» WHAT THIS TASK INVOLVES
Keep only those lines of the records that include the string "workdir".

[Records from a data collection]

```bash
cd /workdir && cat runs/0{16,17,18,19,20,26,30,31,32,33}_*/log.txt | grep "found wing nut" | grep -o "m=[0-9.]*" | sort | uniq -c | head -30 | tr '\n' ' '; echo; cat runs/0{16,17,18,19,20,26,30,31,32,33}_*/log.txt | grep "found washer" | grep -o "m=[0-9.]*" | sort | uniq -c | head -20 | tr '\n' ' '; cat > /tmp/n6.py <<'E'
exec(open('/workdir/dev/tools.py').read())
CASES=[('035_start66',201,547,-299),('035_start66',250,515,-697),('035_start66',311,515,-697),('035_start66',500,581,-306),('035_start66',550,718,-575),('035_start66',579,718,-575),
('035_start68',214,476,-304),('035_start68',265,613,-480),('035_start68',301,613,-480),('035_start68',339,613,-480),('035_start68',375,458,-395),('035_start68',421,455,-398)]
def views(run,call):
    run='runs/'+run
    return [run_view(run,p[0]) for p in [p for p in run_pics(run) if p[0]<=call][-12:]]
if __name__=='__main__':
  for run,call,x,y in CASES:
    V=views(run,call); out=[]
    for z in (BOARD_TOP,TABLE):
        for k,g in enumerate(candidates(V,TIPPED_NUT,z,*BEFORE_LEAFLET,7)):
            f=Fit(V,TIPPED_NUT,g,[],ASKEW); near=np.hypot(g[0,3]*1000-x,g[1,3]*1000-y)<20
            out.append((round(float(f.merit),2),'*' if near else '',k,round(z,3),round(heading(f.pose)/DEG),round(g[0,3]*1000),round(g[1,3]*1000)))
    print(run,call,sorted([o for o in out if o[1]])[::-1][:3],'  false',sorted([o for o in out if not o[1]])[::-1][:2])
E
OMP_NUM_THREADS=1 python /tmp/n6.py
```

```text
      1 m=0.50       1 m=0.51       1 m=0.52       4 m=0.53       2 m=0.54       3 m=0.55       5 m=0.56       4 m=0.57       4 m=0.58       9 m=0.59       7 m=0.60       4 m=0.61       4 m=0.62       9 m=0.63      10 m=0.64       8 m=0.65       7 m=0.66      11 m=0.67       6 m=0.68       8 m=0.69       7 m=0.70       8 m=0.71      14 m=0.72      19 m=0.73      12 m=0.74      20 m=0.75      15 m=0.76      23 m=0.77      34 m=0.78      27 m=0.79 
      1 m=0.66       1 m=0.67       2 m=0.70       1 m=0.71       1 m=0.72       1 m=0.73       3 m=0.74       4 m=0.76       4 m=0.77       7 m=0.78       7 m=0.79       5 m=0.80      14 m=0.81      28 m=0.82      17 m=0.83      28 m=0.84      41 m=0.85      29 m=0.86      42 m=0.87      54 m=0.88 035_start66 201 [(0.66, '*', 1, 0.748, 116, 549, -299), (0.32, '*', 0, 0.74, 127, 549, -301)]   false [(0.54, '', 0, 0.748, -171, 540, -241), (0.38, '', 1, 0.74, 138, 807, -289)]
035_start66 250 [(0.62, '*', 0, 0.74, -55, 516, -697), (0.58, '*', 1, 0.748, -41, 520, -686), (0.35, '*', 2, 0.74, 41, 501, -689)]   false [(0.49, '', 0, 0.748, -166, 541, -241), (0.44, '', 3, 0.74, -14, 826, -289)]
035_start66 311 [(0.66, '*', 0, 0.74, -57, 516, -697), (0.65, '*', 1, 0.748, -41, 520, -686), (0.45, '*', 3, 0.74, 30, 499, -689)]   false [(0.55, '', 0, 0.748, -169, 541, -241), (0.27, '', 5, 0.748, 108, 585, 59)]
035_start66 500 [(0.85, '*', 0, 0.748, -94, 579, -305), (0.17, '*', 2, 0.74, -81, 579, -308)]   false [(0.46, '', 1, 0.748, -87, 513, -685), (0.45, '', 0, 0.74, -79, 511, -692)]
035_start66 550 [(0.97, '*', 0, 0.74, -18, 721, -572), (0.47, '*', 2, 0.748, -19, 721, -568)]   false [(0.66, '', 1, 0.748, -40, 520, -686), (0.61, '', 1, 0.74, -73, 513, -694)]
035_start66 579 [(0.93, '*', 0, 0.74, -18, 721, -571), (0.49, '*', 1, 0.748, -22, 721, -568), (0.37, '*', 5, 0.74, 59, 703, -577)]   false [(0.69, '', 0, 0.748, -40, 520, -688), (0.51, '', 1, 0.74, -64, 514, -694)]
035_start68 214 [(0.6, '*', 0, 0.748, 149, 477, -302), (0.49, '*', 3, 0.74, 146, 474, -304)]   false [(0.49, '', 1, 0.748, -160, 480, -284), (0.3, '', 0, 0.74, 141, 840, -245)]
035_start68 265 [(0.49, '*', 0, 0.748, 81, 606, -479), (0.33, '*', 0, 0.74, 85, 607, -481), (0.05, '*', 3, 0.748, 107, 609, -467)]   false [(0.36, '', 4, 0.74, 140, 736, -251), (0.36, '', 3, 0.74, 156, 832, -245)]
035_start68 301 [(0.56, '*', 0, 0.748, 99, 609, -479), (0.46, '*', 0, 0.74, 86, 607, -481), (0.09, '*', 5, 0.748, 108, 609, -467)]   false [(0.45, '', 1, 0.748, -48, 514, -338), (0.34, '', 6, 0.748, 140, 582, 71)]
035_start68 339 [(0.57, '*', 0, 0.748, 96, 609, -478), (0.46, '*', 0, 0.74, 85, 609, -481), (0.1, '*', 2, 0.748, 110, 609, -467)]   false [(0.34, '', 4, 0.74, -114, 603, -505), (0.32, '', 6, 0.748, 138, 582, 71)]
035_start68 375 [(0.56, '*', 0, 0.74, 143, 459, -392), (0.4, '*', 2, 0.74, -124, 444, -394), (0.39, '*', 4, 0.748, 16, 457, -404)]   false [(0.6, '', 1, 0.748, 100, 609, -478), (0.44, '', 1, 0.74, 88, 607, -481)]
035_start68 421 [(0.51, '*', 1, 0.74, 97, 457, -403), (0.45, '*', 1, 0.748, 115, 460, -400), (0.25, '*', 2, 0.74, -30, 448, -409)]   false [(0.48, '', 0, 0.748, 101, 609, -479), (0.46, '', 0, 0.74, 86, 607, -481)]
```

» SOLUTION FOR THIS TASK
cd /workdir && cat runs/0{16,17,18,19,20,26,30,31,32,33}_*/log.txt | grep "found wing nut" | grep -o "m=[0-9.]*" | sort | uniq -c | head -30 | tr '\n' ' '; echo; cat runs/0{16,17,18,19,20,26,30,31,32,33}_*/log.txt | grep "found washer" | grep -o "m=[0-9.]*" | sort | uniq -c | head -20 | tr '\n' ' '; cat > /tmp/n6.py <<'E'
exec(open('/workdir/dev/tools.py').read())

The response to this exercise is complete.